The Only Thing I Know For Certain Is This…

It’s been 27 years since I gave my college commencement speech, and I remember it vividly.

Standing there, freshly graduated, I did what many twenty-somethings do when handed a microphone and a moment that feels larger than themselves: I reached for philosophy. Specifically, Plato. I told my classmates that after four years of college, after all the lectures, exams, papers, and late nights, the greatest realization I had come to was this: all I knew was that I didn’t know.

It wasn’t an apology. It wasn’t self-doubt. And it certainly wasn’t an admission of defeat.

It was a battle cry.

At the time, I meant it as an invitation—to curiosity, to humility, to adventure. We were stepping into the world not as finished products, but as works in progress. Knowing that we didn’t know meant we were free. Free to ask better questions. Free to explore without the burden of certainty. Free to grow without pretending we had already arrived.

There was something exhilarating about that idea. The notion that life wasn’t about reaching a final answer, but about staying awake, staying curious, and staying open.

What I didn’t fully understand then was how enduring that truth would be.

Twenty-seven years later, after careers, relationships, successes, failures, hard-earned lessons, and moments that reshaped who I thought I was, the only thing I still know for certain is this: I don’t know.

And somehow, that feels even more true now than it did back then.

With time, you realize how often certainty is mistaken for wisdom.
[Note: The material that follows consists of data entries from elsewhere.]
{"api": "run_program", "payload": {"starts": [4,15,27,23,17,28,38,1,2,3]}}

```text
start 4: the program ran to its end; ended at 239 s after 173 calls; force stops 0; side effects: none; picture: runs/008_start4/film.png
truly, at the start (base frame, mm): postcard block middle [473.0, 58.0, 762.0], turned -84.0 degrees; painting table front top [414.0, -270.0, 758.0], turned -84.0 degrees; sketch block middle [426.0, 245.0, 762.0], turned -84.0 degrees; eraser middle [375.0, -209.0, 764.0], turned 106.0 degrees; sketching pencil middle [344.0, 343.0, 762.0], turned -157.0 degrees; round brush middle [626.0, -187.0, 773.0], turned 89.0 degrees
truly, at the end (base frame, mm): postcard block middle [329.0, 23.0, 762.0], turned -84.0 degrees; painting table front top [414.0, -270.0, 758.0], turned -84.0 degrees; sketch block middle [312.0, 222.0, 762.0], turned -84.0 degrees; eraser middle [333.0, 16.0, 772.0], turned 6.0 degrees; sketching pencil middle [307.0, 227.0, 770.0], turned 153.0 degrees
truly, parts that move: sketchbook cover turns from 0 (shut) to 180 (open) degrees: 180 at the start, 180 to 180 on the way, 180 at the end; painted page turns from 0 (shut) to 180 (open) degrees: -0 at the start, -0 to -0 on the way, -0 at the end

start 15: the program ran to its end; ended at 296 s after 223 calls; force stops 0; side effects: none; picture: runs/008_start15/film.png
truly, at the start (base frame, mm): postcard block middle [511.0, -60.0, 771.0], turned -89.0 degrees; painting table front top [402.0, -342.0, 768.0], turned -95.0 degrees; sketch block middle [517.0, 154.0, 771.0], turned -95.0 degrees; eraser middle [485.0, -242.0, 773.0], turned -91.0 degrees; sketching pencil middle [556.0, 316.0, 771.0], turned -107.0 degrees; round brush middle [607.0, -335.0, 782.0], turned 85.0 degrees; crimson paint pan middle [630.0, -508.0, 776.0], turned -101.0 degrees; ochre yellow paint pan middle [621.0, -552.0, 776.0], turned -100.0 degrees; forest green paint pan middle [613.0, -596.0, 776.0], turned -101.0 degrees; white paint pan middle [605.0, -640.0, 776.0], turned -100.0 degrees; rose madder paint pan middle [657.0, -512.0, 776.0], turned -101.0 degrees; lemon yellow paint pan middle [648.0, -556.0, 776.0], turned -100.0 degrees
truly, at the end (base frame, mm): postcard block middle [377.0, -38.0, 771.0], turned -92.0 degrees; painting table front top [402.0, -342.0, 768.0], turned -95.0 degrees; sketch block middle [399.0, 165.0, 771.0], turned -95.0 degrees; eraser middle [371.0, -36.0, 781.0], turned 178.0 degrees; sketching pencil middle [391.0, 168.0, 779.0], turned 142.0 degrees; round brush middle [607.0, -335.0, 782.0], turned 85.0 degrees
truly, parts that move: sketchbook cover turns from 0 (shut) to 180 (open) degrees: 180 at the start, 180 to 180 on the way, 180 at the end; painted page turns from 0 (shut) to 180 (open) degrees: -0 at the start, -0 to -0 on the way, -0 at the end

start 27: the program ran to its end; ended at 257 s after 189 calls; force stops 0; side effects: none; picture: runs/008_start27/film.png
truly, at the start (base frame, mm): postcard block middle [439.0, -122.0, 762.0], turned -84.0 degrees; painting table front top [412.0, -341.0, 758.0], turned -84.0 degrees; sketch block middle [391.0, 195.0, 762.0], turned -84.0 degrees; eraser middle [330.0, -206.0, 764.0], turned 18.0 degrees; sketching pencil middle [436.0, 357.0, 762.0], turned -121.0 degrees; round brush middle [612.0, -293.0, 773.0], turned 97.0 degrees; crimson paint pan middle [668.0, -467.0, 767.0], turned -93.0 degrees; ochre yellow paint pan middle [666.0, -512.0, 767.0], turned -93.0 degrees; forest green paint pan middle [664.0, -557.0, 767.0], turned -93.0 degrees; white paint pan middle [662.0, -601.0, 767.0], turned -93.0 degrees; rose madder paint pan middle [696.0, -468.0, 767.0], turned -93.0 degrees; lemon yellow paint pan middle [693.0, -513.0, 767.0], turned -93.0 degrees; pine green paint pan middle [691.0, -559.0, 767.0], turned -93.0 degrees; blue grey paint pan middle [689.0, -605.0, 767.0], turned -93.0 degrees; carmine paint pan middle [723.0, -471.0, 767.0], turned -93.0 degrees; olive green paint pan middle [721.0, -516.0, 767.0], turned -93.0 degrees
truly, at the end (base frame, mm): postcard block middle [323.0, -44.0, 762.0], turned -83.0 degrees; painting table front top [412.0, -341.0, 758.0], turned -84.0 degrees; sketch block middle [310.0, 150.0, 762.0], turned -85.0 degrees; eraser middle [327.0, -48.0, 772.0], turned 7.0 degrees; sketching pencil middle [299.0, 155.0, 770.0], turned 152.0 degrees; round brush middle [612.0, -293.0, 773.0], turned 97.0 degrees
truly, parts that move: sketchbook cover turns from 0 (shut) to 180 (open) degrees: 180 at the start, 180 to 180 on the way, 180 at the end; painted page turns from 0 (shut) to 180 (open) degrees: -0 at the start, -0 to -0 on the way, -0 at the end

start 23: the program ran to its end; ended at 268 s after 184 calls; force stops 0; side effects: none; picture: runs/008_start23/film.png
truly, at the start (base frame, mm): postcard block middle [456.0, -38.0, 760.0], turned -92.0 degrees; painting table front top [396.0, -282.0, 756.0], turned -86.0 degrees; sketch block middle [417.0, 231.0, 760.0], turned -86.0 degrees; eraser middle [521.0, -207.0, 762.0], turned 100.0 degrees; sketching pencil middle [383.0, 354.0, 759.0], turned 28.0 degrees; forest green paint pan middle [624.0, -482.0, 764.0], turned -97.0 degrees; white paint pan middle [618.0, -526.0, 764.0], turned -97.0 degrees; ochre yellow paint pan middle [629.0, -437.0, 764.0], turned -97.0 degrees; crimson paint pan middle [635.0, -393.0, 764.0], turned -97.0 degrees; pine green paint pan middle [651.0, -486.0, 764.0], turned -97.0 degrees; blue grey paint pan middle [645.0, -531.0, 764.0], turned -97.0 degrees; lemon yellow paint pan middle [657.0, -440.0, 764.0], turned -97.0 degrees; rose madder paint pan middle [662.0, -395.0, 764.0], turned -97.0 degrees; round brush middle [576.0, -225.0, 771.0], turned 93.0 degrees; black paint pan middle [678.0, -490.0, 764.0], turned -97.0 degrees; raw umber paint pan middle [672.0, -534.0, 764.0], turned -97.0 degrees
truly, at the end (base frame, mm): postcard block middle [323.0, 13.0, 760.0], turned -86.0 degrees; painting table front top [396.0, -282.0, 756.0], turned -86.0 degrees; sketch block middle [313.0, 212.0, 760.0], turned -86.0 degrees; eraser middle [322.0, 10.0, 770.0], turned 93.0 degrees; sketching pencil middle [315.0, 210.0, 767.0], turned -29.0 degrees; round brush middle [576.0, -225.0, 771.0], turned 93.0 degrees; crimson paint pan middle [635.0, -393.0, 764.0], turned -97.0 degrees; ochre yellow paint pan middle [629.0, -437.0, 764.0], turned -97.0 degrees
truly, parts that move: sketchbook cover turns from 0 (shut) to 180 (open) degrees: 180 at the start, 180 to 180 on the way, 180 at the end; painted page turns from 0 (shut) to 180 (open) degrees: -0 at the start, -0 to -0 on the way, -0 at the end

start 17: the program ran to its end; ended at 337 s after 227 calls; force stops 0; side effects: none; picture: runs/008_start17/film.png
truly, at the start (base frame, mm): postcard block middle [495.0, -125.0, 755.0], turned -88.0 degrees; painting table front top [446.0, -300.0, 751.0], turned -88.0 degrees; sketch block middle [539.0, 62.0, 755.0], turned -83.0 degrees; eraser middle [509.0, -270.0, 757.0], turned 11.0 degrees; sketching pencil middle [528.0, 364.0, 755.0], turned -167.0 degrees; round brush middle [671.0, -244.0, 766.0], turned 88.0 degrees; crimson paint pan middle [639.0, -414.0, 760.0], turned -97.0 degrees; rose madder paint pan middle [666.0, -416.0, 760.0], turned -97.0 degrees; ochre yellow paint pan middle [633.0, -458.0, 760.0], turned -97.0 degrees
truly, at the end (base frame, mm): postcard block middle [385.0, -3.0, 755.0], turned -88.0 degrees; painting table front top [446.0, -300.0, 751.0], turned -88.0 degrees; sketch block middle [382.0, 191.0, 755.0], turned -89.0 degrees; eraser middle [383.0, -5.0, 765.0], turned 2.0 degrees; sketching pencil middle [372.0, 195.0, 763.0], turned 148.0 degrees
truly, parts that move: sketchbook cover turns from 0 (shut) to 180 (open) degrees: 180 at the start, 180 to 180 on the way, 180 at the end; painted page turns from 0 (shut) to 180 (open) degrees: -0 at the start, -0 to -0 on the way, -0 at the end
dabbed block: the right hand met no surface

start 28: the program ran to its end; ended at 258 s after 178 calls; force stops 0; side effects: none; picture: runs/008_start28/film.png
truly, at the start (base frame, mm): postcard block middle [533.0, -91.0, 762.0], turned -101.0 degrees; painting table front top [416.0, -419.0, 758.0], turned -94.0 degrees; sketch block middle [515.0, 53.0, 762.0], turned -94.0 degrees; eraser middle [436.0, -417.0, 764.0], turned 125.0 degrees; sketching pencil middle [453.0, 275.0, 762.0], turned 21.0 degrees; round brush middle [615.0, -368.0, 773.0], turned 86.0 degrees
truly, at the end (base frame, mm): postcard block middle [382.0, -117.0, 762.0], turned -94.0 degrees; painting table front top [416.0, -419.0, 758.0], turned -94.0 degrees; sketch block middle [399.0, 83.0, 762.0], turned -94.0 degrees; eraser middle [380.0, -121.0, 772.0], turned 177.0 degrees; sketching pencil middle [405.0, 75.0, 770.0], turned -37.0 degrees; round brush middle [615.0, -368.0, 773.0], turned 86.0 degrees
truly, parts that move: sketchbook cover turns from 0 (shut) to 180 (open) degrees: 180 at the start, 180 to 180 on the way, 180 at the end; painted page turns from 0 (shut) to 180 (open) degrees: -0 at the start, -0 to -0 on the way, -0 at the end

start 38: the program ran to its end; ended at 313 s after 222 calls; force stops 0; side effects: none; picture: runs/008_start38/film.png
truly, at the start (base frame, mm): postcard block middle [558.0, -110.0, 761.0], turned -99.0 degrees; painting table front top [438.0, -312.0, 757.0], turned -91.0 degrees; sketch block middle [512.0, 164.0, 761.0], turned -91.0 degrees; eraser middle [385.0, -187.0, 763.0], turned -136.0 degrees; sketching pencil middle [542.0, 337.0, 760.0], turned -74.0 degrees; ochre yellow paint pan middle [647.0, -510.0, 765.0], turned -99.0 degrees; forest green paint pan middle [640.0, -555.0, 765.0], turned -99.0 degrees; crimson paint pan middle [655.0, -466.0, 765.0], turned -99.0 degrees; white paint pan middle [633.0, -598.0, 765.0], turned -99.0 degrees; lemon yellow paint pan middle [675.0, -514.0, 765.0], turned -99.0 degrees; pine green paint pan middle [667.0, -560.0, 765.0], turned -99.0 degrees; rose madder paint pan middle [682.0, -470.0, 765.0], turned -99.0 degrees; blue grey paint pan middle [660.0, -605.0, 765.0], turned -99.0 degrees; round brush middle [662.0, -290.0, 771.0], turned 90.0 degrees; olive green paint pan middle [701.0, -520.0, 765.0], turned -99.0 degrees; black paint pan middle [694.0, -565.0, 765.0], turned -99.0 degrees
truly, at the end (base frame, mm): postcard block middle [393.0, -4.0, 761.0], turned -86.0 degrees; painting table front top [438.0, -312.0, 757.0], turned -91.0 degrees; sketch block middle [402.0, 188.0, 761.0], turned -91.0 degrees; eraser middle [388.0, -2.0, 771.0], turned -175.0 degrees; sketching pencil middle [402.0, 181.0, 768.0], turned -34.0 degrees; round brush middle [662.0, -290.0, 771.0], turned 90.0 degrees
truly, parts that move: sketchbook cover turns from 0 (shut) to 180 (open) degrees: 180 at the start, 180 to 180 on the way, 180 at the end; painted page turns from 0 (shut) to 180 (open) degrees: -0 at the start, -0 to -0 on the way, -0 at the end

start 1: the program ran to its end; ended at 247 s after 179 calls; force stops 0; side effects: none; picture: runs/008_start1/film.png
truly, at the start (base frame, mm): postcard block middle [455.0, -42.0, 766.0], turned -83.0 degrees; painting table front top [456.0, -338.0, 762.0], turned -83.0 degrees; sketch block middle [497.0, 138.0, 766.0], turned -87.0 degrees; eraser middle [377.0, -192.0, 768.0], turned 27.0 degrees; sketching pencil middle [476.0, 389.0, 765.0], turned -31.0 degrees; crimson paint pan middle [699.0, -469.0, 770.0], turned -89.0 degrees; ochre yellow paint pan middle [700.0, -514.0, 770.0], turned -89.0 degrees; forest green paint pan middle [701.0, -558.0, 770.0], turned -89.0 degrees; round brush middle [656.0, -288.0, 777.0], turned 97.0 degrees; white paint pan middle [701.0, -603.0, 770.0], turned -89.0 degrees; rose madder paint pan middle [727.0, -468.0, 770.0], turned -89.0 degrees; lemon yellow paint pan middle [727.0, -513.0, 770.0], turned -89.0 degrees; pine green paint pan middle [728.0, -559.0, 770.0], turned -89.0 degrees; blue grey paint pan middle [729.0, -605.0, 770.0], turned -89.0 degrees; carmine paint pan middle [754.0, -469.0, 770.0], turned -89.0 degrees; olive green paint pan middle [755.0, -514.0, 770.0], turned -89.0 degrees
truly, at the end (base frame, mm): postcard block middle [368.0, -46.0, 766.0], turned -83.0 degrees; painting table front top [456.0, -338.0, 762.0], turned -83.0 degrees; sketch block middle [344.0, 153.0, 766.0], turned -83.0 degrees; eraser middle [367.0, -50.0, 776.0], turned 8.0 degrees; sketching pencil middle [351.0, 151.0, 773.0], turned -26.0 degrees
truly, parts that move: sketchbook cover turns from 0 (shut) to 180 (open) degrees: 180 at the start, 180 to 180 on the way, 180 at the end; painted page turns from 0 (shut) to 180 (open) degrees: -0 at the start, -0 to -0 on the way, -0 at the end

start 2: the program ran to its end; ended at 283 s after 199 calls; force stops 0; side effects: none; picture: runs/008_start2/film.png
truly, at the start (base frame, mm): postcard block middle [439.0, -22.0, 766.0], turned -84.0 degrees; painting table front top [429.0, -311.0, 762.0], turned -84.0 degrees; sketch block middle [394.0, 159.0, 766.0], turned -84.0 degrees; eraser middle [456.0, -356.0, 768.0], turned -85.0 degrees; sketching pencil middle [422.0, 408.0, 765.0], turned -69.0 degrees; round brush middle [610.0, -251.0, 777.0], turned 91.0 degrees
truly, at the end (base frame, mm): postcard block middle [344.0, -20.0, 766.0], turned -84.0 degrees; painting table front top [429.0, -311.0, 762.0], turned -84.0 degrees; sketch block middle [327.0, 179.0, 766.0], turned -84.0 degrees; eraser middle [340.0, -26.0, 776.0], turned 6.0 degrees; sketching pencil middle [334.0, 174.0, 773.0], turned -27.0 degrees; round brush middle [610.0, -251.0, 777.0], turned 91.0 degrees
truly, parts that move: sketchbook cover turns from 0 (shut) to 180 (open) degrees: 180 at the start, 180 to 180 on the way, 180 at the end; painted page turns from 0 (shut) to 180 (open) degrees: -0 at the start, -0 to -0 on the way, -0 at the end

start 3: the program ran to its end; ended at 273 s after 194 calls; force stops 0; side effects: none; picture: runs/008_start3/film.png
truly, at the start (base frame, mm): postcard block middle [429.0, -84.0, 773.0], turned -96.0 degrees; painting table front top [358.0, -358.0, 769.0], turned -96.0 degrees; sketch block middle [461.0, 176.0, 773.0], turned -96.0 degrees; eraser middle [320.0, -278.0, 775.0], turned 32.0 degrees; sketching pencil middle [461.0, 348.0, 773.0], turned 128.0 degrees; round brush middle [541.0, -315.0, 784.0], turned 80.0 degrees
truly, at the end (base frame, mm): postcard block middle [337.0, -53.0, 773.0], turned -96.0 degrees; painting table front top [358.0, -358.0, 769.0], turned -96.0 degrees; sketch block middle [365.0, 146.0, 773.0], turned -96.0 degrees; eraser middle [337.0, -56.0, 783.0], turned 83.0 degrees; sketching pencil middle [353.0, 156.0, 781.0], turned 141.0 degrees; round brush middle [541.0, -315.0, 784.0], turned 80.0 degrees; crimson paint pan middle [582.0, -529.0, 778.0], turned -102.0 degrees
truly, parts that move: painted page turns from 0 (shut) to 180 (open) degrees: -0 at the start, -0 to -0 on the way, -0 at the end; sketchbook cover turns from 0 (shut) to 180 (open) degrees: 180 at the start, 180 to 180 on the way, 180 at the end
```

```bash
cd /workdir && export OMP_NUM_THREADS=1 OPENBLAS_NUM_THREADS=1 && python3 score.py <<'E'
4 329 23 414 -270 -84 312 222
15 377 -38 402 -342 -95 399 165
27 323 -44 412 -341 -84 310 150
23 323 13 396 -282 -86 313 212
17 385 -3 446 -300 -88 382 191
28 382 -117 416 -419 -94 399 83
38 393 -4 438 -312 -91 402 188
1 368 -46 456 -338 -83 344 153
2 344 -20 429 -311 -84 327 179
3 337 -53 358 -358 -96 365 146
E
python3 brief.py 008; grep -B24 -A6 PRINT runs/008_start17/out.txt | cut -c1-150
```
How confidently people declare answers to questions they haven’t lived long enough to understand. How seductive it can be to cling to rigid beliefs simply because they feel safe.

But life has a way of dismantling certainty. It introduces complexity. It reveals contradictions. It humbles you with experiences no theory could have prepared you for. The more you live, the more you see how little fits neatly into boxes.

Knowing you don’t know isn’t weakness. It’s strength. It’s the posture of someone who remains teachable. It’s the mindset that keeps inquiry alive long after formal education ends. It’s what allows growth to continue when others become defensive, cynical, or closed off.

When you know you don’t know, you listen more.
You judge less.
You ask better questions.
You adapt instead of resist.
You evolve instead of harden.

In a world that rewards certainty, hot takes, and absolute opinions, there is quiet courage in saying, “I’m still learning.” In admitting that understanding is provisional, that perspectives change, that wisdom deepens over time.

Looking back, that commencement speech wasn’t really about graduation at all. It was about permission—the permission to remain a student of life. To see each chapter not as a conclusion, but as a beginning. To treat uncertainty not as something to fear, but as the engine of discovery.

The adventure I spoke about that day didn’t end when we walked off that stage. It began there.

What’s striking, looking back, is not how much has changed—but how true that idea has remained. Time didn’t replace it with certainty. Experience didn’t resolve it into clean answers. If anything, life only sharpened the insight.

After all these years, after everything I’ve learned and unlearned, the truth feels even clearer:

The only thing I know… is that I don’t know.

And that isn’t resignation. It’s fuel. It’s what keeps inquiry alive, curiosity intact, and growth possible.